Flat subduction in the Early Earth: The key role of discrete eclogitization kinetics

Abstract

Flat (shallow) subduction is mainly proposed as an Archean-Paleoproterozoic process, contributing to the growth of continental lithosphere. However, numerical models of Precambrian subduction commonly show steep subduction. Here we investigate the effects of lithology-dependent eclogitization (minor for gabbroic lower crust, strong for basaltic upper crust) of oceanic crust during subduction. We performed 2D petrological-thermomechanical modeling of subduction at potential mantle temperatures up to 250 °C warmer than present, using a numerical approach that accounts for buoyancy effects from both mantle depletion and eclogitization.
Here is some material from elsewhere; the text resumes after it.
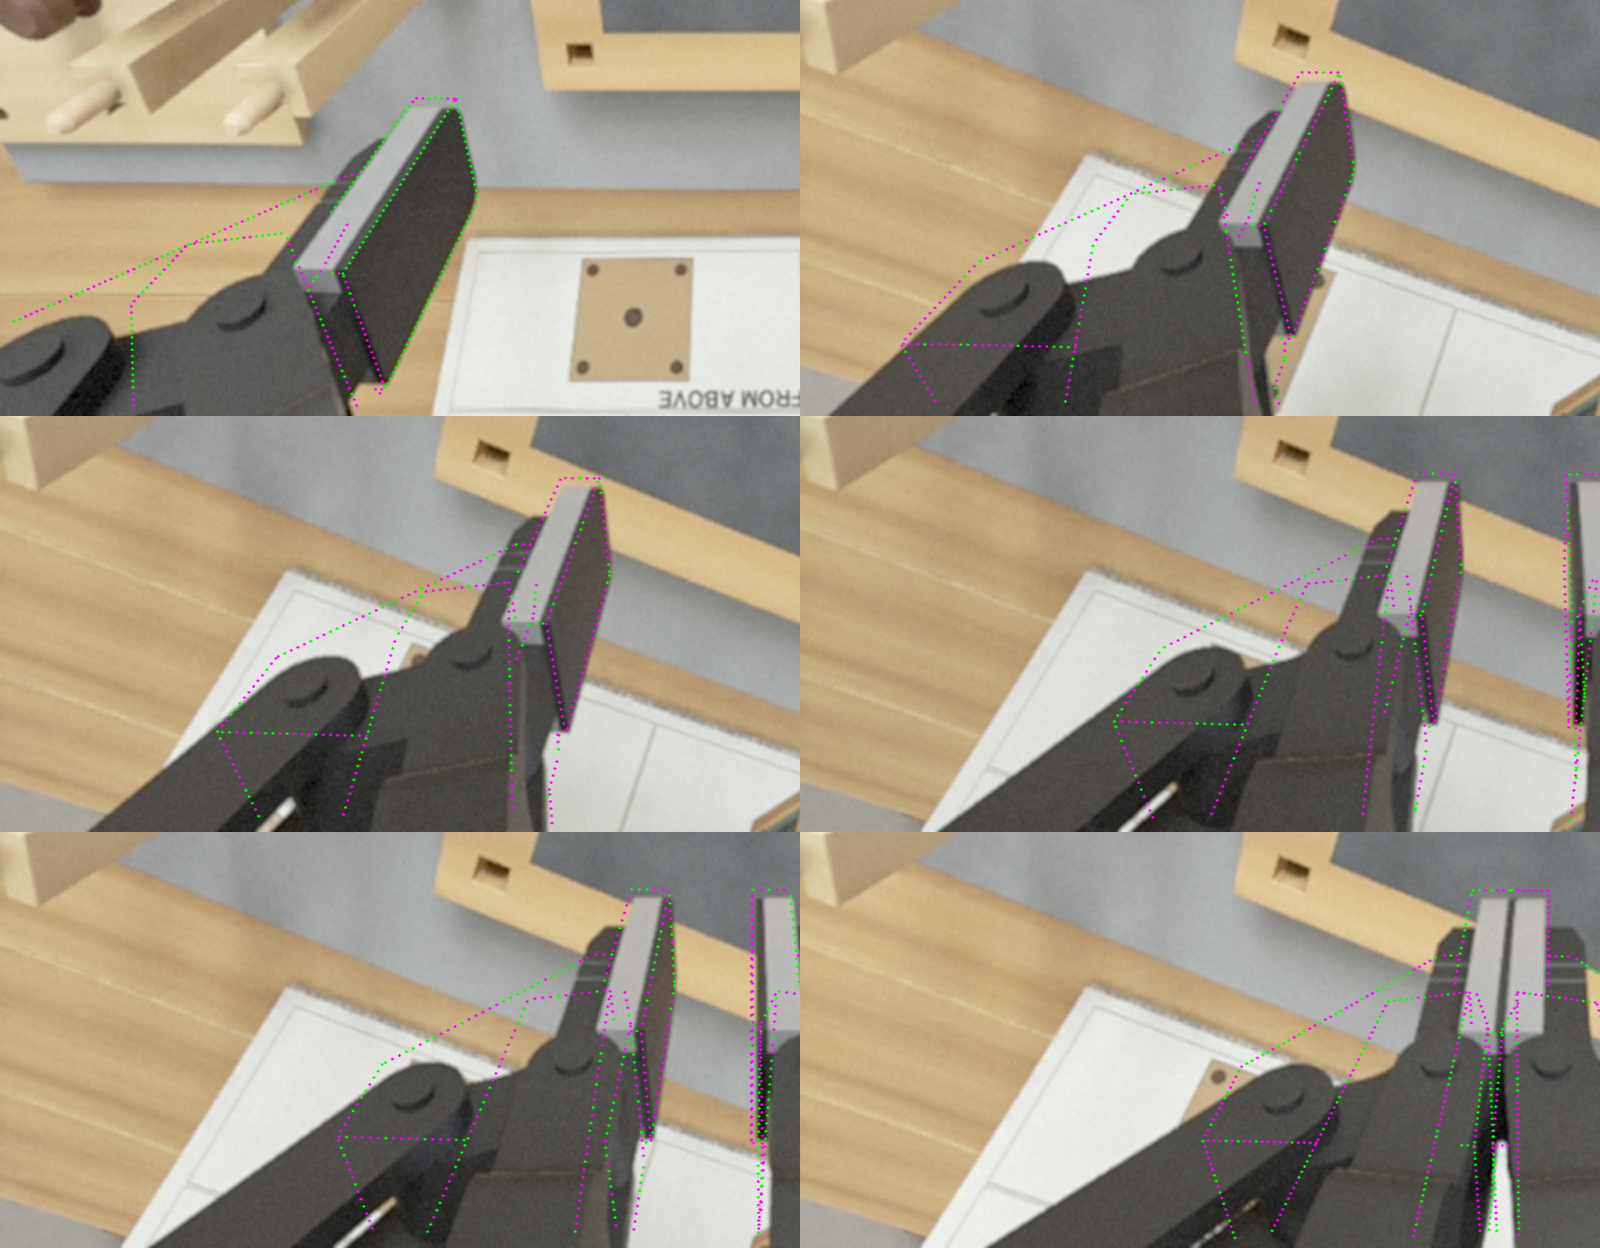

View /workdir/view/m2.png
The modeling reveals that increases in mantle potential temperature and the related thickness of oceanic crust and depleted mantle may induce transition to the flat subduction regime at ΔT ≥ 150 °C but only when a delayed eclogitization of gabbroic compared to basaltic crust is taken into account. Otherwise, subduction operates in the steep slab regime. Flat Precambrian subduction models show episodic bimodal magmatism within arcs located > 400 km from the trench, caused by short-lived (1–4 Myr) subduction transients consisting of three consecutive stages: (1) twisting downward of the eclogitized slab portion, (2) subvertical descent and break-off of this twisted portion, (3) rising of the remnant non-eclogitised slab tip and continuation of flat subduction. Limited formation of TTG-series granitoids is caused by partial melting of the subducting basaltic layer but becomes less pronounced at ΔT = 250 °C. Flat subduction produces an overthickened, layered keel-like continental mantle root, with an intermediate layer of subducted oceanic crust. However, construction of long-lived mantle keels by this mechanism might be limited by peeling off of the gradually eclogitizing oceanic crust and the underlaying mantle when plate convergence ends. At elevated mantle temperatures flat subduction produces voluminous hydration of the mantle wedge, forming a subcrustal serpentinite mélange layer that becomes a potential source of fluids in the subsequent evolution of the overlying continental crust.